Kelly stood at parade rest, shoulders drawn back, fingers of both hands wrapped around her mug, eyes fixed on a watermark on the wall. Blues hunched over the sink, humming something unidentifiable under his breath, pausing only long enough to take an occasional sip. Sandra lounged against the refrigerator, drawing invisible circles on the hardwood floor with her bare toes. Mason filled the doorway between the kitchen and the den, bottling them up. Steam rose from coffee cups. Nothing else moved.

  “Kelly—,” Blues began, his back still to her. “Lou and Sandra were in a jam. We had to get them out of there before Camaya came back.”

  “Goddammit, Bluestone! You were a cop! How could you be so stupid? You let him run around until he almost gets himself and Sandra killed and then you leave the scene of a homicide! And just for kicks, you drop the whole mess in my lap!”

  Blues placed his cup on the Formica countertop and watched a pair of squirrels chase each other in the grass.

  “You called it in, didn’t you?”

  “The body, the one you called Julio? You knew I would the minute you told me what happened.”

  “Kansas City cops or the feds?”

  “Kansas City—it’s their jurisdiction.”

  “They told you someone had already called it in.”

  “Yeah. How did you know?”

  “Because I called it in from the car. You call them back this morning to find out what went down?”

  “Yes.” The edge was gone from her answer.

  Blues turned around, facing Kelly, and raised himself onto the counter. “And they told you they checked it out and didn’t find a body.”

  Kelly’s face softened as she nodded her reply.

  “Wait a minute!” Mason said. “I killed that son of a bitch and his body disappears?”

  He dropped onto the lone kitchen chair, a metal-backed model with torn, red vinyl upholstery.
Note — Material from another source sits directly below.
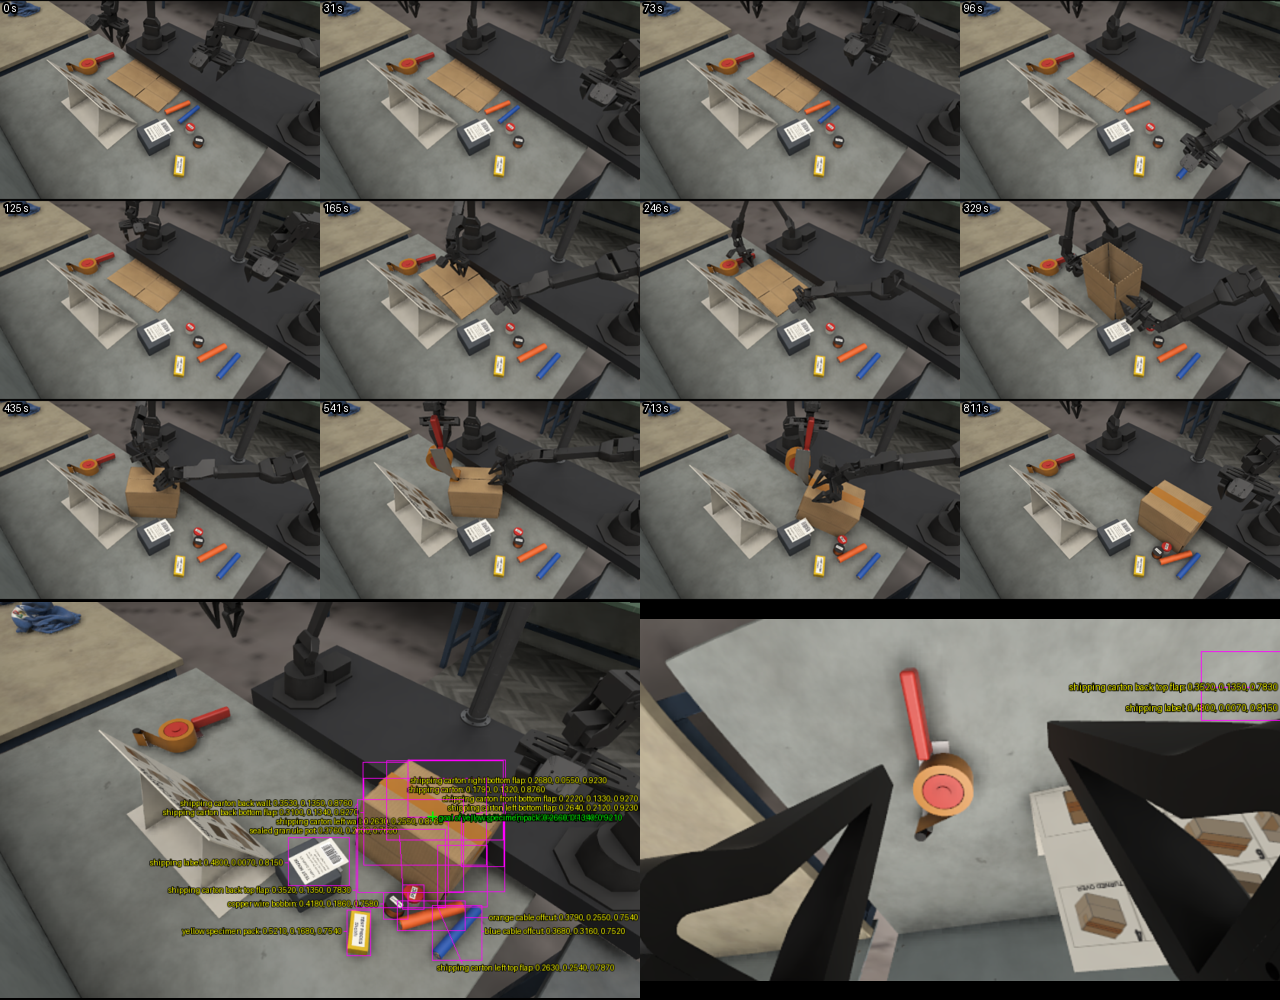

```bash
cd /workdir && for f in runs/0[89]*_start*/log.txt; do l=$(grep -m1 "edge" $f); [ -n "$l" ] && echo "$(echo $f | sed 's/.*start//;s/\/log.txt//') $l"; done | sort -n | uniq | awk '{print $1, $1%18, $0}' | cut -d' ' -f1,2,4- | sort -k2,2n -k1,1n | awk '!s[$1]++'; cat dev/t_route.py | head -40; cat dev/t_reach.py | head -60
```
  “I told you Camaya would clean up his own mess,” Blues said to him. Turning back to Kelly, he continued, “Camaya was coming back to finish up with Sandra and Lou. If the cops got there first, it was Jimmie’s problem. If he cleaned house first, it stayed private. Either way, Sandra and Lou had to get out of town.”

  Satisfied for the moment, Kelly changed course. “Camaya isn’t the only one looking for you, Lou. Gene McNamara called first thing this morning wanting to know if I knew where you were.”

  “What did Fido want with me?”

  “Victor O’Malley’s son is missing. McNamara wants to talk with you about that. I told him I would let you know the next time I saw you.”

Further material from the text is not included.